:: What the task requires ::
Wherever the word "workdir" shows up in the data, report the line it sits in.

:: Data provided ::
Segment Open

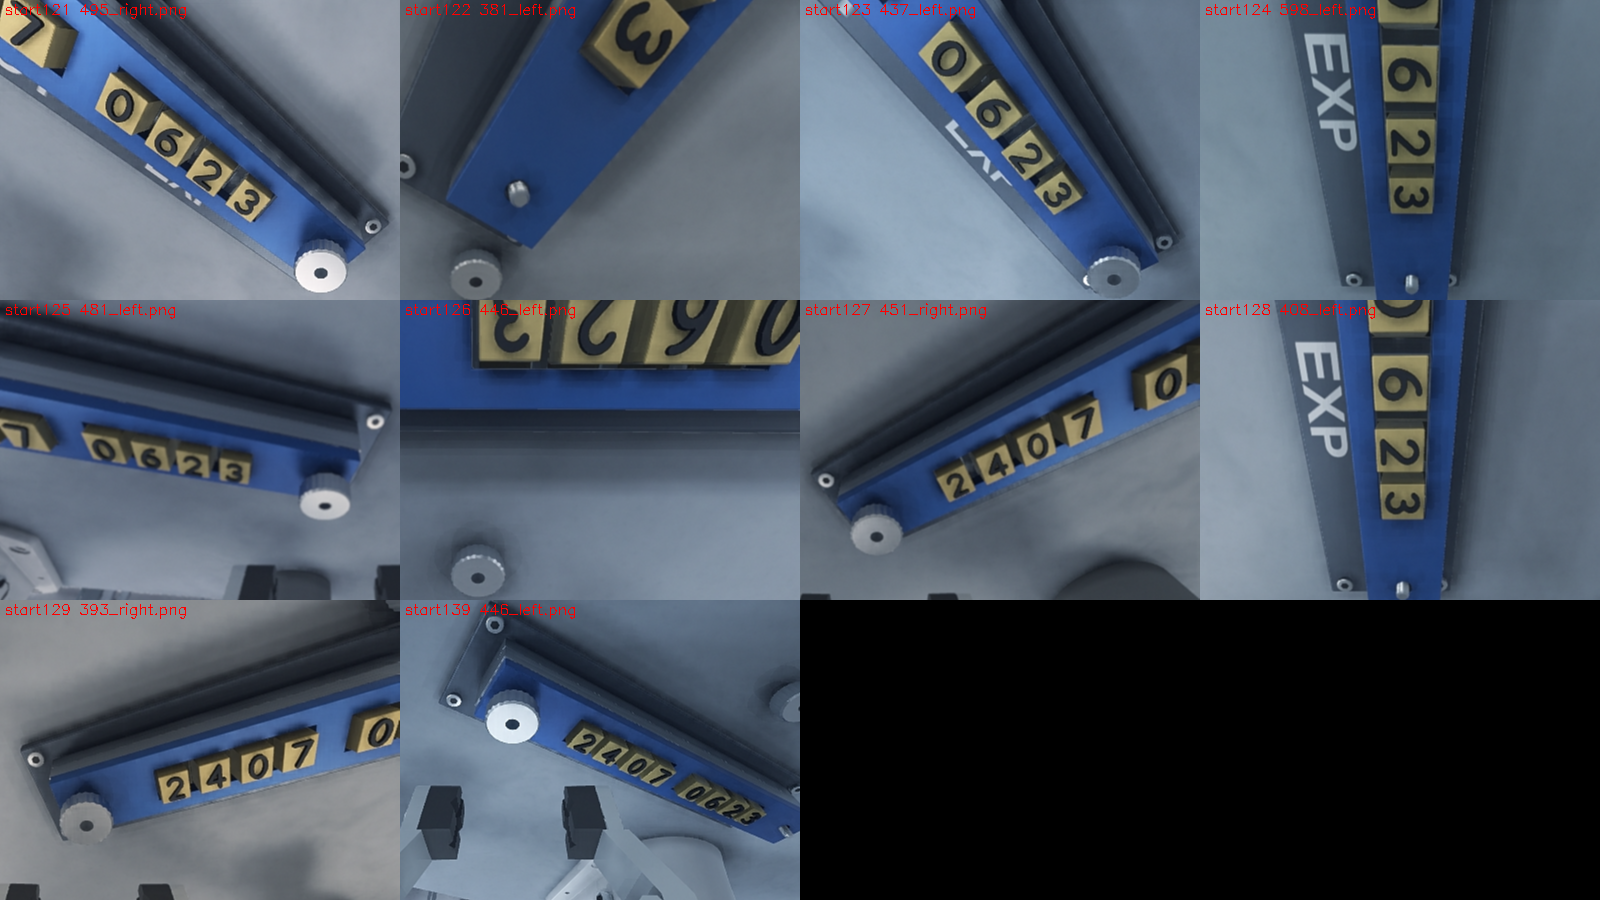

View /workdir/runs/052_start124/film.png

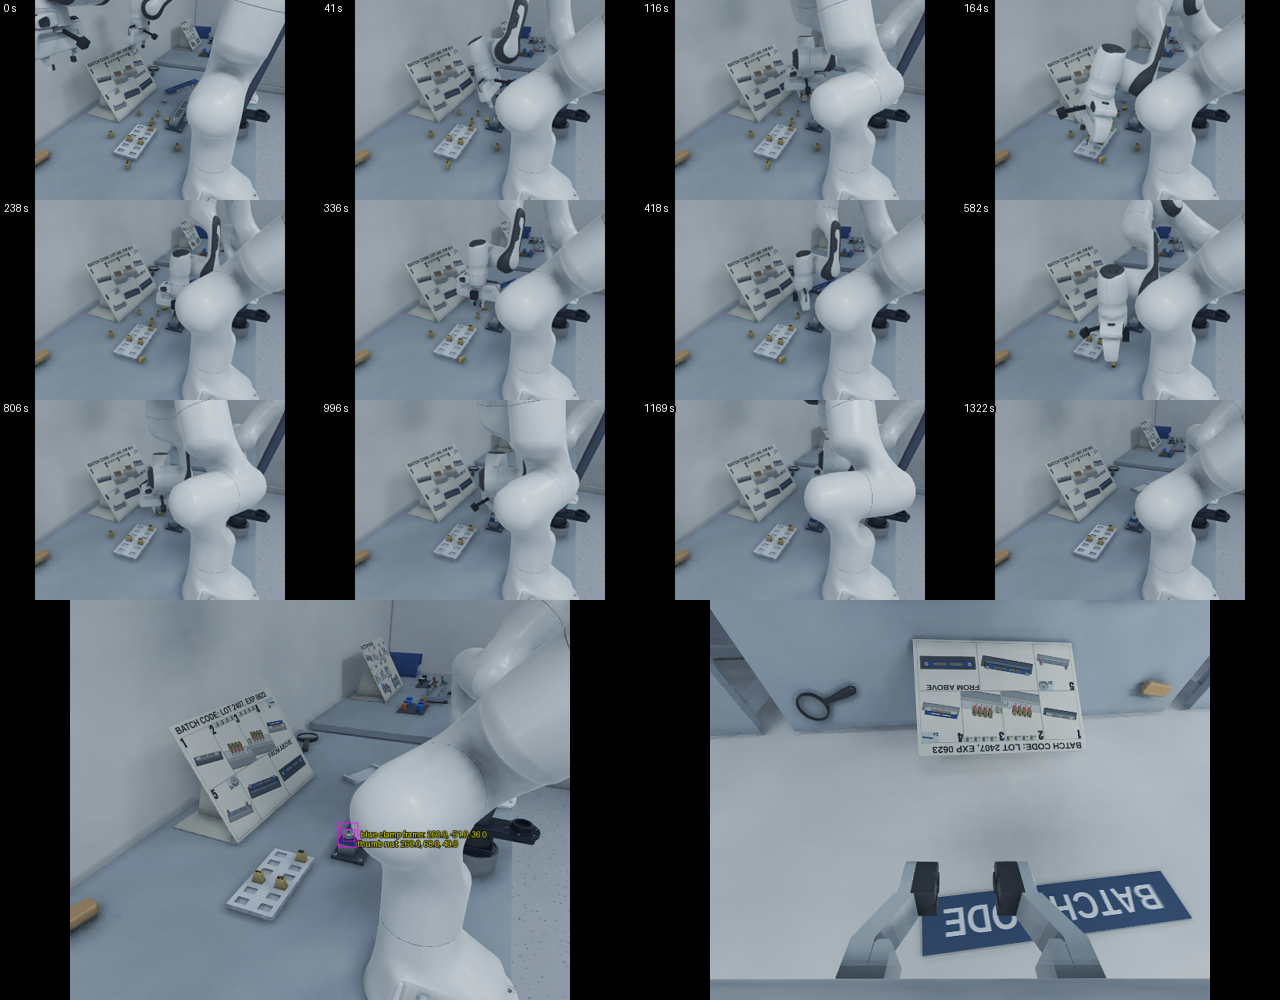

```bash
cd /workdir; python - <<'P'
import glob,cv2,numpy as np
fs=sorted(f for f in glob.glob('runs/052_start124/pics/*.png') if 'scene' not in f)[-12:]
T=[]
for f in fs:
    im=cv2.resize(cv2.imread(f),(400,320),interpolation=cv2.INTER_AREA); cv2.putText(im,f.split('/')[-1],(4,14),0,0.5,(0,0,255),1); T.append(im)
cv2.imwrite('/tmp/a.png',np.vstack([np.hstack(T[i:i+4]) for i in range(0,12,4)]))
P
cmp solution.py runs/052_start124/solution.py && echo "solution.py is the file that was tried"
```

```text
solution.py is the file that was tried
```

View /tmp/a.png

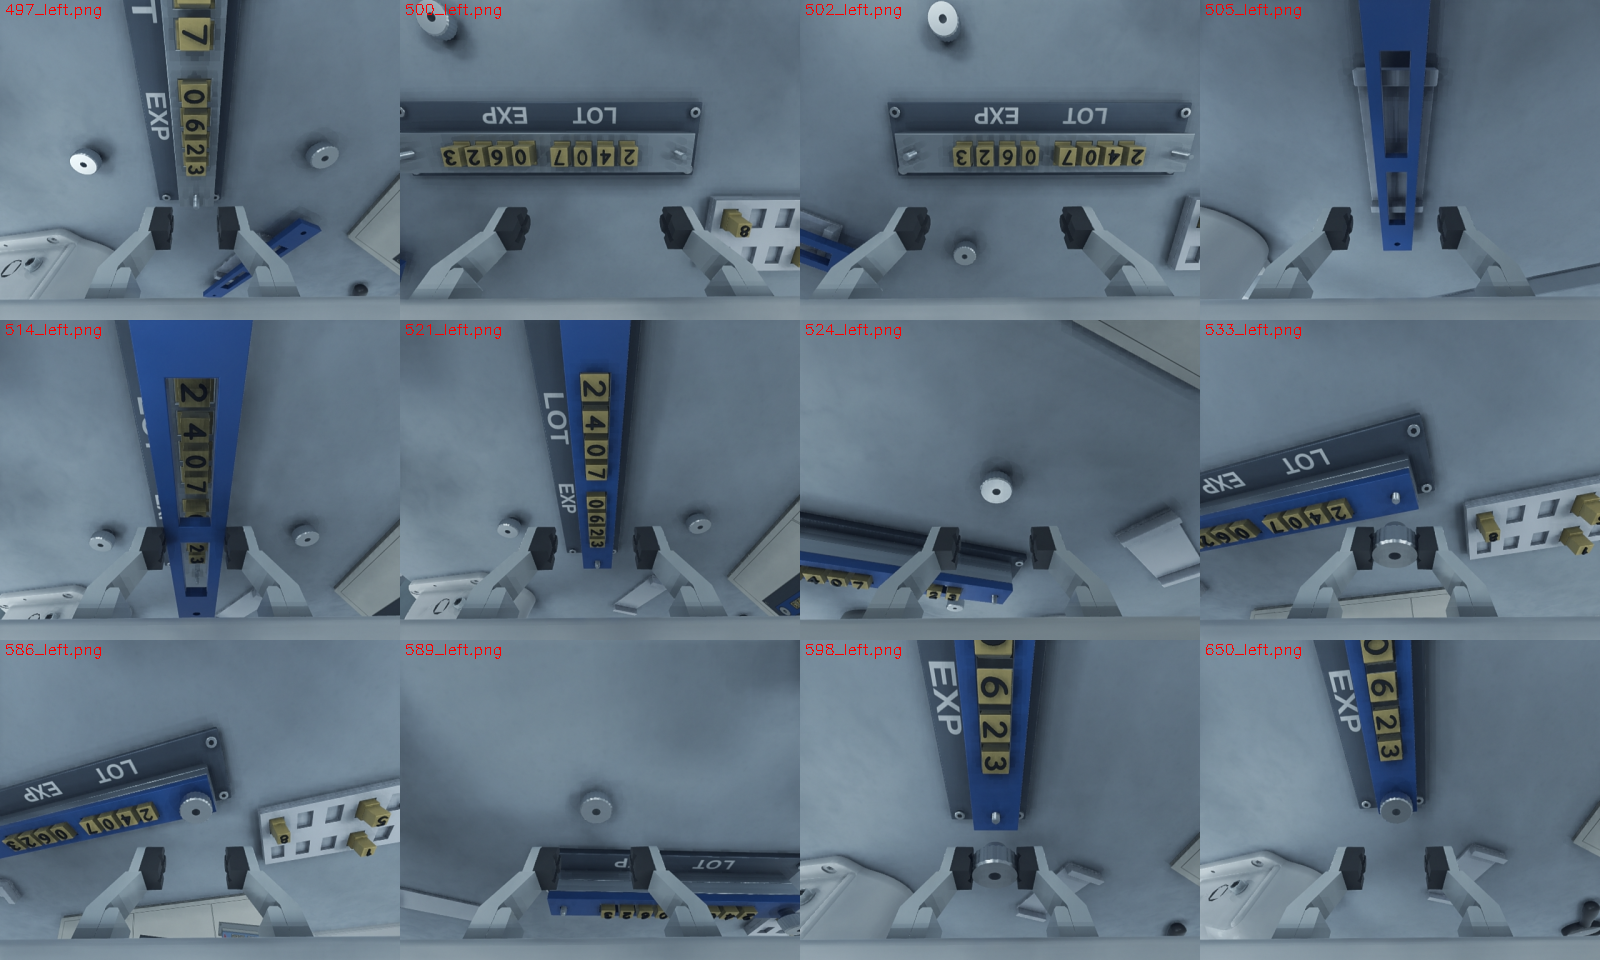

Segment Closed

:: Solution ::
View /workdir/runs/052_start124/film.png
cd /workdir; python - <<'P'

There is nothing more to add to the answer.